In caso di malattia o di ricovero, i partner conviventi eterosessuali hanno il diritto reciproco di visita, di assistenza e di accesso alle informazioni personali, secondo quanto stabilito dagli ospedali nei confronti dei coniugi e dei familiari. In caso di malattia, poi, il convivente di fatto può venire indicato dall’altro partner come suo rappresentante per quanto concerne le decisioni relative allo stato di salute e, in caso di decesso, alla donazione degli organi.

Vengono, poi, riconosciuti ai conviventi sono gli stessi diritti di visita in carcere previsti per i soggetti sposati. Per quanto, invece, concerne il risarcimento del danno, qualora uno dei 2 partner muoia per illecito da parte di un terzo, il superstite ha diritto al risarcimento secondo i medesimi parametri applicabili ai coniugi.

  1. Casa comune al superstite ma soltanto a tempo

Nel caso in cui muoia il convivente di fatto proprietario della casa comune, quest’ultima secondo la legge Cirinnà viene destinata all’altro convivente, il quale, però , ha diritto a viverci per 2 anni oppure per un periodo pari alla convivenza nel caso sia superiore, rimanendo tuttavia detto periodo mai superiore a 5 anni e ad almeno 3 se nella casa abitano anche figli minori o disabili.

Tale diritto decade qualora il convivente smetta di abitare nella casa stabilmente oppure instauri una nuova convivenza, un’unione civile o un matrimonio.

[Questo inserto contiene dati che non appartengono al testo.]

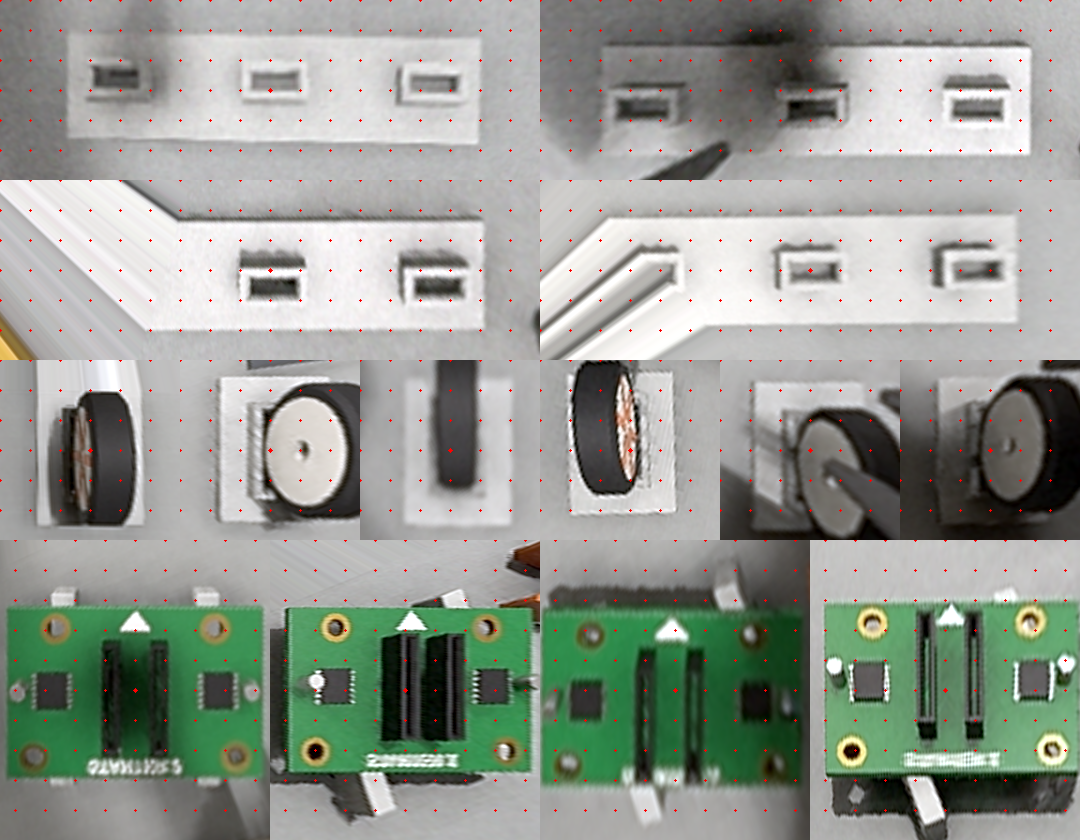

Per quanto concerne, invece, le case popolari, qualora l’appartenenza ad un nucleo familiare risulti titolo o causa di preferenza nelle graduatorie, tali condizioni vengono riconosciute anche alle coppie conviventi di fatto.

  1. I contratti di convivenza

Il ddl sulle unioni civili, per quanto concerne i conviventi di fatto eterosessuali, anch’essi vincolati all’assistenza morale e materiale reciproca, stabilisce la facoltà di firmare un “contratto di convivenza” atto a regolare i rapporti economici all’interno della coppia, oltre a precisare le modalità di contribuzione alla vita comune.

Qualora, poi, il convivente lavori in via stabile nell’impresa dell’altro, il nuovo articolo 230-bis del Codice civile assicura la partecipazione agli utili dell’impresa. Se i conviventi di fatto dovessero interrompere l’unione, gli alimenti spettano al partner economicamente più indigente, soltanto però per un periodo proporzionale alla durata della convivenza.

In materia, invece, di eredità e pensione di reversibilità alle coppie conviventi eterosessuali la legge non riconosce alcun diritto.